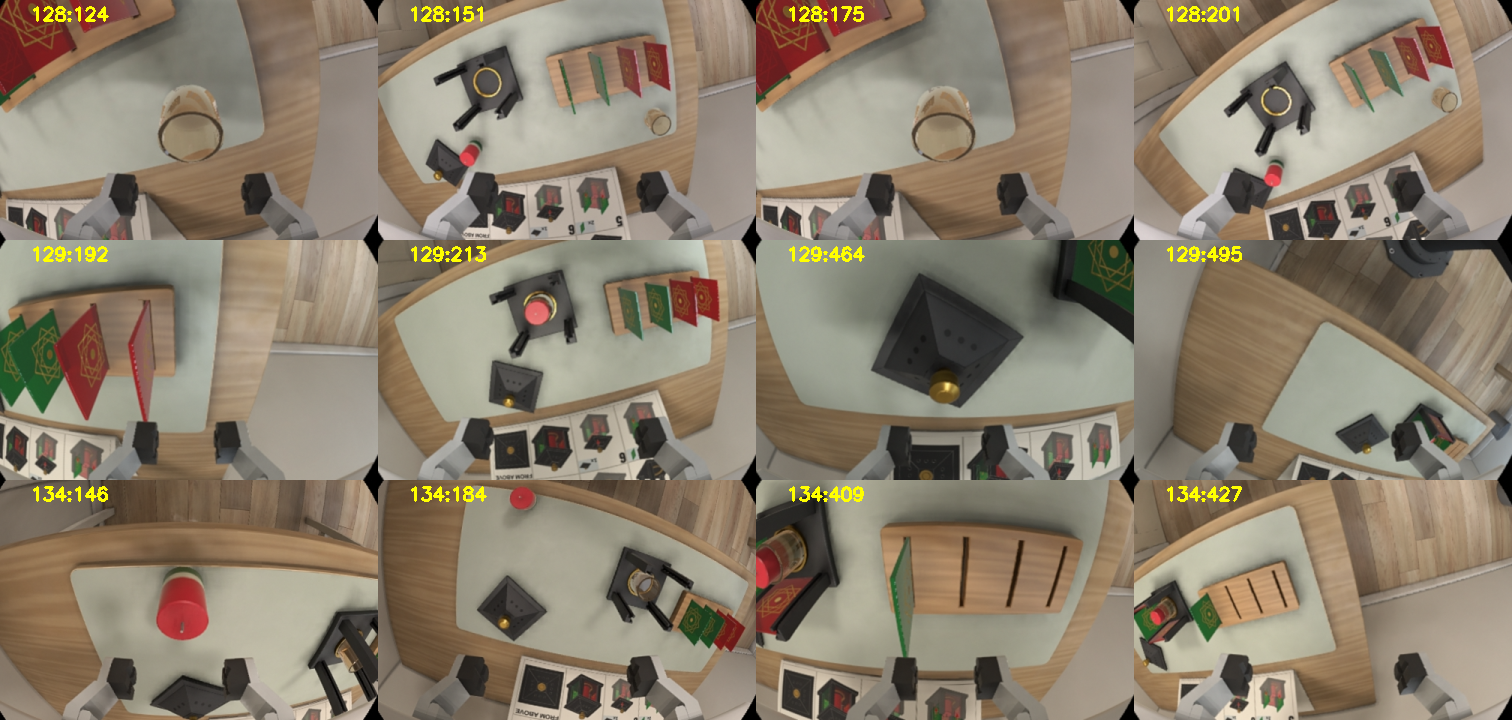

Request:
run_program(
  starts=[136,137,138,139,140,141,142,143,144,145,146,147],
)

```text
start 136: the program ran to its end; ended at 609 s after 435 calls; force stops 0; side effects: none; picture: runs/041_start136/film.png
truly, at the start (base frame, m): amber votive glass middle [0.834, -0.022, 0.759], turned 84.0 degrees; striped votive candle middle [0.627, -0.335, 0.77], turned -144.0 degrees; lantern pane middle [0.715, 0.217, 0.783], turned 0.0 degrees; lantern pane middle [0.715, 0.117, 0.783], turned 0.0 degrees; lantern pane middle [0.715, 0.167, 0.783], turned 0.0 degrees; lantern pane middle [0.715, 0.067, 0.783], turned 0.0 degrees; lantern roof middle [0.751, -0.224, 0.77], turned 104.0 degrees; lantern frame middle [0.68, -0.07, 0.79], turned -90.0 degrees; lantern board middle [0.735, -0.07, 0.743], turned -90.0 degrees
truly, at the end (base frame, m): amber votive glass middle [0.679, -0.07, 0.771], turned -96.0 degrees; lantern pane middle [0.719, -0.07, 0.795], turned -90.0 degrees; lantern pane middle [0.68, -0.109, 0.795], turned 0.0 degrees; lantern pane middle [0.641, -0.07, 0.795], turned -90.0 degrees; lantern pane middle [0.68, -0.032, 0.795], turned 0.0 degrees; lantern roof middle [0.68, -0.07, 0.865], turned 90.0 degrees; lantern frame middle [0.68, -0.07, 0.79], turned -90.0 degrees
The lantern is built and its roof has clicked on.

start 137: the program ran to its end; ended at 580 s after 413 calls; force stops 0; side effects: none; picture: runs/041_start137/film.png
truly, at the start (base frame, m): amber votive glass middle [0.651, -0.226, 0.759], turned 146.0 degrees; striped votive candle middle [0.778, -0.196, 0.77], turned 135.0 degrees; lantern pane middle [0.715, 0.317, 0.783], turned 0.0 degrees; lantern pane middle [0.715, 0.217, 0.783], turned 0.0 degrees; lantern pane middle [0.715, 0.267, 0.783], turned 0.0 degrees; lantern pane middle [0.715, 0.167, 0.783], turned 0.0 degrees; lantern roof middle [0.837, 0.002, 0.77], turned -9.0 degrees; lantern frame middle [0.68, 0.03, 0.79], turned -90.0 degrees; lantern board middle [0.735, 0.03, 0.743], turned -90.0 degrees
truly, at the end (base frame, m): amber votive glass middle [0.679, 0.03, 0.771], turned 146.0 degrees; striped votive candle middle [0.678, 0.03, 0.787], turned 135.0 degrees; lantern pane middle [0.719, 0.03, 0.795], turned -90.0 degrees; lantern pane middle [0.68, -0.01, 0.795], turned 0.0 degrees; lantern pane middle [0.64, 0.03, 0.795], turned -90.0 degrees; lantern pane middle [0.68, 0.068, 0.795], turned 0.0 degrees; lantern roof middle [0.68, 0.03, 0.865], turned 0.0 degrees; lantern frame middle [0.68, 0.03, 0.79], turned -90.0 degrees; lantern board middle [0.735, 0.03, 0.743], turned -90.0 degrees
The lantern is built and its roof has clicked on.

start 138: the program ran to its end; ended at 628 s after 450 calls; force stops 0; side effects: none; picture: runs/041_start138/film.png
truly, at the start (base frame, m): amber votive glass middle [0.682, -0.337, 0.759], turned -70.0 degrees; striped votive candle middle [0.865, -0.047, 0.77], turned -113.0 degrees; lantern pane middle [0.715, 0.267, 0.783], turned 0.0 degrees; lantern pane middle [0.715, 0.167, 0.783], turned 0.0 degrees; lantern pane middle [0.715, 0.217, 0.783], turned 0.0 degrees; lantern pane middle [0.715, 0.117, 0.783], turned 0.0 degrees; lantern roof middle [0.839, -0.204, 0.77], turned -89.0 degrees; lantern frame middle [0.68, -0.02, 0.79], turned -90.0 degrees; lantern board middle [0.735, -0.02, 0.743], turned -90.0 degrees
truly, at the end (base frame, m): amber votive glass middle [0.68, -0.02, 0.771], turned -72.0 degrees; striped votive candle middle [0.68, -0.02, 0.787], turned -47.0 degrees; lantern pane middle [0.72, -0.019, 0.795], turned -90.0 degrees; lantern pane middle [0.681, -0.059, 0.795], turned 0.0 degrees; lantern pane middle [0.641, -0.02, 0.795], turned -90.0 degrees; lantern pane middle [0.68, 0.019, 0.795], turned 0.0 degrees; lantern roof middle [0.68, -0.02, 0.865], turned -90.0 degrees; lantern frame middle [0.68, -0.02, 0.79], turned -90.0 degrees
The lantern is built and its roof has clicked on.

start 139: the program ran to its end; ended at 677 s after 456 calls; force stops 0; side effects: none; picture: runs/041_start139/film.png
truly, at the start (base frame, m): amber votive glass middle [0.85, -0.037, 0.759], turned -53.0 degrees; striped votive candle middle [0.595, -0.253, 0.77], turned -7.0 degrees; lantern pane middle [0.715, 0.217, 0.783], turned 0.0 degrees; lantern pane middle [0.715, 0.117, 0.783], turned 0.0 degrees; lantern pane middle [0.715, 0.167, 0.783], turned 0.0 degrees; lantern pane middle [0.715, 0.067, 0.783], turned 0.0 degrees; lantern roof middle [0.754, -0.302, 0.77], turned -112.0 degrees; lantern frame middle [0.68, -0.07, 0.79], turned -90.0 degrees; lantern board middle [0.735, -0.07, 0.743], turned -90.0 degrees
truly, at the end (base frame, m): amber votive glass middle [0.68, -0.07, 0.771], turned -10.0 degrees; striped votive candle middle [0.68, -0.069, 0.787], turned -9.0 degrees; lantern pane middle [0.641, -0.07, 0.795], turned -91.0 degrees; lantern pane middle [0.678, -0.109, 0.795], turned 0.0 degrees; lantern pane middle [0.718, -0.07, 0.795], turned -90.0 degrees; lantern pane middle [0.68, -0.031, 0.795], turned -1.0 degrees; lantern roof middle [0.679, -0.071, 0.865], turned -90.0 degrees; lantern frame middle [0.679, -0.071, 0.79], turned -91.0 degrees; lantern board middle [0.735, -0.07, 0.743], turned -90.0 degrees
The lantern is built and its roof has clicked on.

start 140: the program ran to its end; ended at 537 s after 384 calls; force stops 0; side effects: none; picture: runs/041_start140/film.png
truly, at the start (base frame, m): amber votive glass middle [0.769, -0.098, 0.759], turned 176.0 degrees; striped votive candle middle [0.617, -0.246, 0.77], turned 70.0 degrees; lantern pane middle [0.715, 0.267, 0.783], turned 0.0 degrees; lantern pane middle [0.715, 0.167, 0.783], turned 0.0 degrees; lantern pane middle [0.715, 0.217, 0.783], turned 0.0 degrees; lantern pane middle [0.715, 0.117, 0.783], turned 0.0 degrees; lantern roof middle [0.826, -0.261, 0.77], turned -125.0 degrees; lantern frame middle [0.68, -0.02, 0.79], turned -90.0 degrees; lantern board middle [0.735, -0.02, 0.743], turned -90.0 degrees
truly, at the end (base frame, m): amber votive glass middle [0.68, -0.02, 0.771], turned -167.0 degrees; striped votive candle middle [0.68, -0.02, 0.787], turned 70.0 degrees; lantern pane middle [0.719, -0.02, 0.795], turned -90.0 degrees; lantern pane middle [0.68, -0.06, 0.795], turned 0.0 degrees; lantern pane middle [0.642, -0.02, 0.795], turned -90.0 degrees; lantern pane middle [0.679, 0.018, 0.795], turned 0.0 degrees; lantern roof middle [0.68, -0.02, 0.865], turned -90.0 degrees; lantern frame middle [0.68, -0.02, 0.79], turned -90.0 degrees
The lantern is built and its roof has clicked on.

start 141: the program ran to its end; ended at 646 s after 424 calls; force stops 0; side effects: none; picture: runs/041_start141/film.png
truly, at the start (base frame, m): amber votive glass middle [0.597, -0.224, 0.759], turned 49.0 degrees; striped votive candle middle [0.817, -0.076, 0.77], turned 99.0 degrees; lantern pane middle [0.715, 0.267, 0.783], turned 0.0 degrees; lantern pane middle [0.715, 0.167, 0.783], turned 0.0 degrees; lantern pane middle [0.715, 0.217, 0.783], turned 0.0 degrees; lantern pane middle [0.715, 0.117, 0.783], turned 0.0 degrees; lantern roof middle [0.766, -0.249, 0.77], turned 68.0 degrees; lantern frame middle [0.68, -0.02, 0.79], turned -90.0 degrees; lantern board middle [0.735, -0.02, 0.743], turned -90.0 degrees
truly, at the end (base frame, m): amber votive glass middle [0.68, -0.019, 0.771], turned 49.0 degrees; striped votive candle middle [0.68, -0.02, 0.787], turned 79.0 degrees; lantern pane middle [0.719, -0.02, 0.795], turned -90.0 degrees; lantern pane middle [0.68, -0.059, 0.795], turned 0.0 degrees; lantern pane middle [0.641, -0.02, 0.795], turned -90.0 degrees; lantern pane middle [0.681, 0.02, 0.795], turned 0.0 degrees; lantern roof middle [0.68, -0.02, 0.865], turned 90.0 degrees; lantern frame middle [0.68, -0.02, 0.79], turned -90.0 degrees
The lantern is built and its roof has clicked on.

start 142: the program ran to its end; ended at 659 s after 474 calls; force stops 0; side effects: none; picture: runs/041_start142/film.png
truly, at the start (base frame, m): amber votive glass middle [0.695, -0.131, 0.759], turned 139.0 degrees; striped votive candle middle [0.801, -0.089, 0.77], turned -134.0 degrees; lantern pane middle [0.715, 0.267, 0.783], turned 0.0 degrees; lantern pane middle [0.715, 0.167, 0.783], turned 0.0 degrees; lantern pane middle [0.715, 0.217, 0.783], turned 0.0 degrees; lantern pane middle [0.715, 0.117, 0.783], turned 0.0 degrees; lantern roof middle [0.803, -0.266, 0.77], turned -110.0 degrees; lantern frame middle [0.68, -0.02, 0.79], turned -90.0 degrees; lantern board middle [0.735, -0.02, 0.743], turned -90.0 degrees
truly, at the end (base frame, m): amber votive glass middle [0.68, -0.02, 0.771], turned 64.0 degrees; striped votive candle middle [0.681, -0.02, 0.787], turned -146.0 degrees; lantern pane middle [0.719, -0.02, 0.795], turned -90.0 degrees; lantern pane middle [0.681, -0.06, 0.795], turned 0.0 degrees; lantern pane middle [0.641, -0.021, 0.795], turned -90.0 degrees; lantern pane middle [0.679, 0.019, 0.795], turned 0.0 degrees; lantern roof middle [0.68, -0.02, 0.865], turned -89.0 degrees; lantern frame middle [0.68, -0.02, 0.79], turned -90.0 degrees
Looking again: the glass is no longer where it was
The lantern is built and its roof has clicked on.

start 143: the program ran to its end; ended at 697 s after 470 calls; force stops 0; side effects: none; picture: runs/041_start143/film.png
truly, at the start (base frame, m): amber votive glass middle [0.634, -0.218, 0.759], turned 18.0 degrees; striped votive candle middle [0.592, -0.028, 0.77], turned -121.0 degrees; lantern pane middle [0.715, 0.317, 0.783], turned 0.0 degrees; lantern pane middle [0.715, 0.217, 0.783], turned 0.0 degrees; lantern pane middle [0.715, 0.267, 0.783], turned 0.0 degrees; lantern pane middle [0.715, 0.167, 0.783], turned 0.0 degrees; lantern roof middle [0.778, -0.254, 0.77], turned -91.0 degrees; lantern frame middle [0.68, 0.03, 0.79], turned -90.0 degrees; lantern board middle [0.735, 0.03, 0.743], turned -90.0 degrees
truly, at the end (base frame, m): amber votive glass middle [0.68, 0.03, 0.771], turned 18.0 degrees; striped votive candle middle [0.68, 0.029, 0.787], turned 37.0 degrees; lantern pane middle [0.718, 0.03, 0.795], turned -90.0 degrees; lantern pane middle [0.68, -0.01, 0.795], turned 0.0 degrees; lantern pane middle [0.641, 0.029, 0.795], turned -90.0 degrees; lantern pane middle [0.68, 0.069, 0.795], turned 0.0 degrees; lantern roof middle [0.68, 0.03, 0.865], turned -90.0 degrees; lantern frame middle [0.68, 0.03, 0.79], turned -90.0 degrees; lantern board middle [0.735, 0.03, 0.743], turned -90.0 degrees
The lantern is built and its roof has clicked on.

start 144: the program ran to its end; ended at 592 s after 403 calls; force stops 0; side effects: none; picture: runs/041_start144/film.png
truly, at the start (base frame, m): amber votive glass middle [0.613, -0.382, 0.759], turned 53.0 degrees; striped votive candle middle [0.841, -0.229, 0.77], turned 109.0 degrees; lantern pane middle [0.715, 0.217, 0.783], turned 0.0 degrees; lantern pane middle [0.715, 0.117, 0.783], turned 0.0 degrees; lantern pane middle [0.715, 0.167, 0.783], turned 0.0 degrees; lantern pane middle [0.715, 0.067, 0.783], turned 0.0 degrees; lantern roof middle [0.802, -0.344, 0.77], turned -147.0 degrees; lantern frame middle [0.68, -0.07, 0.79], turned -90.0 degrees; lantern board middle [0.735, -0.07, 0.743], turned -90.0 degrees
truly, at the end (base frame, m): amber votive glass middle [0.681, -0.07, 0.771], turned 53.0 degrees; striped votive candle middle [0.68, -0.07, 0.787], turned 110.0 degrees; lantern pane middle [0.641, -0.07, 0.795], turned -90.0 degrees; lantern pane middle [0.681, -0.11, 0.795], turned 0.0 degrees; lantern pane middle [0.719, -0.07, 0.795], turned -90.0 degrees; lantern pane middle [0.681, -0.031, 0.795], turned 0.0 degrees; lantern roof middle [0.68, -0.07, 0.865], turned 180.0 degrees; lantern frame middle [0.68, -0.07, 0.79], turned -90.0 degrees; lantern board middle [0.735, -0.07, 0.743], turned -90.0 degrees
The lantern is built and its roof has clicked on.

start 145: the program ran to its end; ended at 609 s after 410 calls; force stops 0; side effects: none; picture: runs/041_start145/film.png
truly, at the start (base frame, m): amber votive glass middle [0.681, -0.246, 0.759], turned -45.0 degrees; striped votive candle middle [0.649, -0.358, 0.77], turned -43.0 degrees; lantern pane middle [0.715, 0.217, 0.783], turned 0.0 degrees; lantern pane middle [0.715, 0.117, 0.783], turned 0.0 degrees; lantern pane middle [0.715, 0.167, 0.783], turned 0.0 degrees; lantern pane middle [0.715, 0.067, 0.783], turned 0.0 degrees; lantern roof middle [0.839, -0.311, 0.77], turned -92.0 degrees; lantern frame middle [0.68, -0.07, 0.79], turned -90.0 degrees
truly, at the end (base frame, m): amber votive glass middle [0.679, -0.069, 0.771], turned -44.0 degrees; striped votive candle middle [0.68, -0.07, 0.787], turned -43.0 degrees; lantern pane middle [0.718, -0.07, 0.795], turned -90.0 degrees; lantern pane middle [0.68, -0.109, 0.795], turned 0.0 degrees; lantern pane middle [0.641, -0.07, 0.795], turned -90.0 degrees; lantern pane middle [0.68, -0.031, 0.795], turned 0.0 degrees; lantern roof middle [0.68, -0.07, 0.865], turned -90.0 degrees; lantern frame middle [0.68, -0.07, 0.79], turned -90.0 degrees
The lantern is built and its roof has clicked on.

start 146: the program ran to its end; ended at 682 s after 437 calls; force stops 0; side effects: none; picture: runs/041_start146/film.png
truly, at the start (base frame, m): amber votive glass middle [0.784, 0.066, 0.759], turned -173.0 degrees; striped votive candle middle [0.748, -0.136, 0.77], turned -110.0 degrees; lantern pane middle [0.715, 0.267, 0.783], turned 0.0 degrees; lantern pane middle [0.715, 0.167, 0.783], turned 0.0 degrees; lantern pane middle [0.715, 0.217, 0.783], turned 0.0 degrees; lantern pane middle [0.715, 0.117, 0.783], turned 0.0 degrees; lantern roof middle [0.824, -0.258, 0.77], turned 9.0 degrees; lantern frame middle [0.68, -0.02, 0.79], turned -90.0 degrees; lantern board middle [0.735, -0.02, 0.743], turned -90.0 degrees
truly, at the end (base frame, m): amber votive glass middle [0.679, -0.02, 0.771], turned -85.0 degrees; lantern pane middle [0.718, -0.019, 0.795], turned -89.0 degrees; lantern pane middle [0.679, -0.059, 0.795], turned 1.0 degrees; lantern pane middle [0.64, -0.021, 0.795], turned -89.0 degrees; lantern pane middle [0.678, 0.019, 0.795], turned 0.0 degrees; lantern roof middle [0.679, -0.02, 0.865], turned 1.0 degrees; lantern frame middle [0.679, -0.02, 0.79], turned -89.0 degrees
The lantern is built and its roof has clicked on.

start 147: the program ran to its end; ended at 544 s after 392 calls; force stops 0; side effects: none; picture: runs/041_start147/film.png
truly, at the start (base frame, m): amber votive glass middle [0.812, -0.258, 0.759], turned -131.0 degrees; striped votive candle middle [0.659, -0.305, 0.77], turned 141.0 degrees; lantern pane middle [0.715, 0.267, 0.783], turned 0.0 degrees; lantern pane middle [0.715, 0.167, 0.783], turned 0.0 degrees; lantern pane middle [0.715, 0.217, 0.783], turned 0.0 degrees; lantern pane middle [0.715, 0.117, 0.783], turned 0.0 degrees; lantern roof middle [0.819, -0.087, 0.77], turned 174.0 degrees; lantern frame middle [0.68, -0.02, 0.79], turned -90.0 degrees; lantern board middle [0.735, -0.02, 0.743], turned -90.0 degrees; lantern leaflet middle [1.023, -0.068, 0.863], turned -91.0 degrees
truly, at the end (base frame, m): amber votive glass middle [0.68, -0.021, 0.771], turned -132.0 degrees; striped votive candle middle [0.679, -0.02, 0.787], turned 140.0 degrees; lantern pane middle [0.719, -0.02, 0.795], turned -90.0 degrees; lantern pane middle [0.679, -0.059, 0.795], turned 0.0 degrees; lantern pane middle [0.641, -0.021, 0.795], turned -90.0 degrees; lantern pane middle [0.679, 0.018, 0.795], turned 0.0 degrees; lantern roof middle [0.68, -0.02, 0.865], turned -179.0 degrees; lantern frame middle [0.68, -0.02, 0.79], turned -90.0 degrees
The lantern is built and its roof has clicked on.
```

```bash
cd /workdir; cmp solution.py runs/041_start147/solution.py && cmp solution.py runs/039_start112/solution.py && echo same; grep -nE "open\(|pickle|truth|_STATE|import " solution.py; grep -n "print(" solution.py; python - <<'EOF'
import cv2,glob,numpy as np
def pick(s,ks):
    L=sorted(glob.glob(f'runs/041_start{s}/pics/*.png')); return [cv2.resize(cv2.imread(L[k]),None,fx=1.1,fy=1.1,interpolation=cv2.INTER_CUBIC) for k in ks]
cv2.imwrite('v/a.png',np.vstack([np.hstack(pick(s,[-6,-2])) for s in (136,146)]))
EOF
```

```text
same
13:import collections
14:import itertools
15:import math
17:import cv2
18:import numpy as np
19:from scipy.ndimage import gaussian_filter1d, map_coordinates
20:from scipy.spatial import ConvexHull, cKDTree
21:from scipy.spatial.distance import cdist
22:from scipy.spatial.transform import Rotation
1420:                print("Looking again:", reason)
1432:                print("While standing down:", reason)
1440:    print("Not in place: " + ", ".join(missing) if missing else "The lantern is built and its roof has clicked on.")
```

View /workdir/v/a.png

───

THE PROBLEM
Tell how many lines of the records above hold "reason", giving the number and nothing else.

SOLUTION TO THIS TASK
2